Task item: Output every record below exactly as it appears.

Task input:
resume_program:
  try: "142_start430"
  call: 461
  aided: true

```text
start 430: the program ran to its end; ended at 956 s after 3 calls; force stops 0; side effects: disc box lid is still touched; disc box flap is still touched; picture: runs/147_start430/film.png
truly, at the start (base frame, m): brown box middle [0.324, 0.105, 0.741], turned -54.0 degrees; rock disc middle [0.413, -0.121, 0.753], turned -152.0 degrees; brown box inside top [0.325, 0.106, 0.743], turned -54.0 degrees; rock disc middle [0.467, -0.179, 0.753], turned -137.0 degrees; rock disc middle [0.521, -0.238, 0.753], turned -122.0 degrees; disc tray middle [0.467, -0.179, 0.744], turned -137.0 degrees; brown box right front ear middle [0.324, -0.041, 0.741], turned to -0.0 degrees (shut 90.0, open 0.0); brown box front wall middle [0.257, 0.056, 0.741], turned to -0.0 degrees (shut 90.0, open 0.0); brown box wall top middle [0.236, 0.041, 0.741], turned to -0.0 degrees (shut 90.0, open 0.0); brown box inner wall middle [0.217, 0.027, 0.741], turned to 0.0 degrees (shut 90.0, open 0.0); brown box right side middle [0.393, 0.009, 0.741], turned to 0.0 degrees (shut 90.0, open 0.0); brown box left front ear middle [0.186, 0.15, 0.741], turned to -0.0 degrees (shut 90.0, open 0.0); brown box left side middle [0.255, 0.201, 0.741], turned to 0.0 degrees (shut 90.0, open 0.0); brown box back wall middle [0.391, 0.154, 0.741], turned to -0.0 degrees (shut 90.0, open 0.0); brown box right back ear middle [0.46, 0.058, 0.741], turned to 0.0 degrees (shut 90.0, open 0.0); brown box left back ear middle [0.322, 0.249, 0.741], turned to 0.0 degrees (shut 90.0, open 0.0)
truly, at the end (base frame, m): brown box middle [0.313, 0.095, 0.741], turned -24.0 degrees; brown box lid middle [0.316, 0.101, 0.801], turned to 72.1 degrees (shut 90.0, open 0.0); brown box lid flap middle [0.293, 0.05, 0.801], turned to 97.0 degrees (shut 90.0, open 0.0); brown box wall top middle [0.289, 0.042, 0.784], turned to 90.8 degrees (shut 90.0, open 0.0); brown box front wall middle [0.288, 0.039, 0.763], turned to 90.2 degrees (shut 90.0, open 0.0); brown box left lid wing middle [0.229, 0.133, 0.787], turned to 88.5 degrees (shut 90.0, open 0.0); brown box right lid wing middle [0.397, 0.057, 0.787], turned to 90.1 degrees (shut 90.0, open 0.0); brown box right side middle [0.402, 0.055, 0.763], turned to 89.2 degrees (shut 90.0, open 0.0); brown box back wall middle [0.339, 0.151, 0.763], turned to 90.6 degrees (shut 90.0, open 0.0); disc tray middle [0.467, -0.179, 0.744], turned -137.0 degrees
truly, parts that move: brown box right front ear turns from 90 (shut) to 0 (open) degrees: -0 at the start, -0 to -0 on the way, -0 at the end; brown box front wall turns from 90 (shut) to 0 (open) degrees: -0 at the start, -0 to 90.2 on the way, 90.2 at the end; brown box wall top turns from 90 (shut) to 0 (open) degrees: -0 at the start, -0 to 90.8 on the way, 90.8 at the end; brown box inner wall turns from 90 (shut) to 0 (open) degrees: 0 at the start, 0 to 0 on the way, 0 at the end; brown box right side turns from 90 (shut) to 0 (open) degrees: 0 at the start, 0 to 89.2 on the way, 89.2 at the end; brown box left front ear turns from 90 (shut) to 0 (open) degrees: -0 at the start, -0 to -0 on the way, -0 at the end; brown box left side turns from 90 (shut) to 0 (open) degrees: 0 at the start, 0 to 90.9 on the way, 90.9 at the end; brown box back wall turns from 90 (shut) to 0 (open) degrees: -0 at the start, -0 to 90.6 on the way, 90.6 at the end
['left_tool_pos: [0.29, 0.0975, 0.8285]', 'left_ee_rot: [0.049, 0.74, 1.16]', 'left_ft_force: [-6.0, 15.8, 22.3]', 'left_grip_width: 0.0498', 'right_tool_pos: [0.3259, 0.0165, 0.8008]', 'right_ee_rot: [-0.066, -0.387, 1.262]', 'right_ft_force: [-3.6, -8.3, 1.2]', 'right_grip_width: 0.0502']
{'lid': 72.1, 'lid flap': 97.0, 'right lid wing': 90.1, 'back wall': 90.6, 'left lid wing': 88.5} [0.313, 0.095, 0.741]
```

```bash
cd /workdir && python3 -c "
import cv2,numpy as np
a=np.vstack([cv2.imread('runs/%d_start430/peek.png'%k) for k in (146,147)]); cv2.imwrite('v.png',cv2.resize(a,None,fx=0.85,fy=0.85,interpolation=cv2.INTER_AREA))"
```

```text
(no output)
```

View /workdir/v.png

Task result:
resume_program:
  try: "142_start430"
  call: 461
  aided: true

```text
start 430: the program ran to its end; ended at 956 s after 3 calls; force stops 0; side effects: disc box lid is still touched; disc box flap is still touched; picture: runs/147_start430/film.png
truly, at the start (base frame, m): brown box middle [0.324, 0.105, 0.741], turned -54.0 degrees; rock disc middle [0.413, -0.121, 0.753], turned -152.0 degrees; brown box inside top [0.325, 0.106, 0.743], turned -54.0 degrees; rock disc middle [0.467, -0.179, 0.753], turned -137.0 degrees; rock disc middle [0.521, -0.238, 0.753], turned -122.0 degrees; disc tray middle [0.467, -0.179, 0.744], turned -137.0 degrees; brown box right front ear middle [0.324, -0.041, 0.741], turned to -0.0 degrees (shut 90.0, open 0.0); brown box front wall middle [0.257, 0.056, 0.741], turned to -0.0 degrees (shut 90.0, open 0.0); brown box wall top middle [0.236, 0.041, 0.741], turned to -0.0 degrees (shut 90.0, open 0.0); brown box inner wall middle [0.217, 0.027, 0.741], turned to 0.0 degrees (shut 90.0, open 0.0); brown box right side middle [0.393, 0.009, 0.741], turned to 0.0 degrees (shut 90.0, open 0.0); brown box left front ear middle [0.186, 0.15, 0.741], turned to -0.0 degrees (shut 90.0, open 0.0); brown box left side middle [0.255, 0.201, 0.741], turned to 0.0 degrees (shut 90.0, open 0.0); brown box back wall middle [0.391, 0.154, 0.741], turned to -0.0 degrees (shut 90.0, open 0.0); brown box right back ear middle [0.46, 0.058, 0.741], turned to 0.0 degrees (shut 90.0, open 0.0); brown box left back ear middle [0.322, 0.249, 0.741], turned to 0.0 degrees (shut 90.0, open 0.0)
truly, at the end (base frame, m): brown box middle [0.313, 0.095, 0.741], turned -24.0 degrees; brown box lid middle [0.316, 0.101, 0.801], turned to 72.1 degrees (shut 90.0, open 0.0); brown box lid flap middle [0.293, 0.05, 0.801], turned to 97.0 degrees (shut 90.0, open 0.0); brown box wall top middle [0.289, 0.042, 0.784], turned to 90.8 degrees (shut 90.0, open 0.0); brown box front wall middle [0.288, 0.039, 0.763], turned to 90.2 degrees (shut 90.0, open 0.0); brown box left lid wing middle [0.229, 0.133, 0.787], turned to 88.5 degrees (shut 90.0, open 0.0); brown box right lid wing middle [0.397, 0.057, 0.787], turned to 90.1 degrees (shut 90.0, open 0.0); brown box right side middle [0.402, 0.055, 0.763], turned to 89.2 degrees (shut 90.0, open 0.0); brown box back wall middle [0.339, 0.151, 0.763], turned to 90.6 degrees (shut 90.0, open 0.0); disc tray middle [0.467, -0.179, 0.744], turned -137.0 degrees
truly, parts that move: brown box right front ear turns from 90 (shut) to 0 (open) degrees: -0 at the start, -0 to -0 on the way, -0 at the end; brown box front wall turns from 90 (shut) to 0 (open) degrees: -0 at the start, -0 to 90.2 on the way, 90.2 at the end; brown box wall top turns from 90 (shut) to 0 (open) degrees: -0 at the start, -0 to 90.8 on the way, 90.8 at the end; brown box inner wall turns from 90 (shut) to 0 (open) degrees: 0 at the start, 0 to 0 on the way, 0 at the end; brown box right side turns from 90 (shut) to 0 (open) degrees: 0 at the start, 0 to 89.2 on the way, 89.2 at the end; brown box left front ear turns from 90 (shut) to 0 (open) degrees: -0 at the start, -0 to -0 on the way, -0 at the end; brown box left side turns from 90 (shut) to 0 (open) degrees: 0 at the start, 0 to 90.9 on the way, 90.9 at the end; brown box back wall turns from 90 (shut) to 0 (open) degrees: -0 at the start, -0 to 90.6 on the way, 90.6 at the end
['left_tool_pos: [0.29, 0.0975, 0.8285]', 'left_ee_rot: [0.049, 0.74, 1.16]', 'left_ft_force: [-6.0, 15.8, 22.3]', 'left_grip_width: 0.0498', 'right_tool_pos: [0.3259, 0.0165, 0.8008]', 'right_ee_rot: [-0.066, -0.387, 1.262]', 'right_ft_force: [-3.6, -8.3, 1.2]', 'right_grip_width: 0.0502']
{'lid': 72.1, 'lid flap': 97.0, 'right lid wing': 90.1, 'back wall': 90.6, 'left lid wing': 88.5} [0.313, 0.095, 0.741]
```

```bash
cd /workdir && python3 -c "
import cv2,numpy as np
a=np.vstack([cv2.imread('runs/%d_start430/peek.png'%k) for k in (146,147)]); cv2.imwrite('v.png',cv2.resize(a,None,fx=0.85,fy=0.85,interpolation=cv2.INTER_AREA))"
```

```text
(no output)
```

View /workdir/v.png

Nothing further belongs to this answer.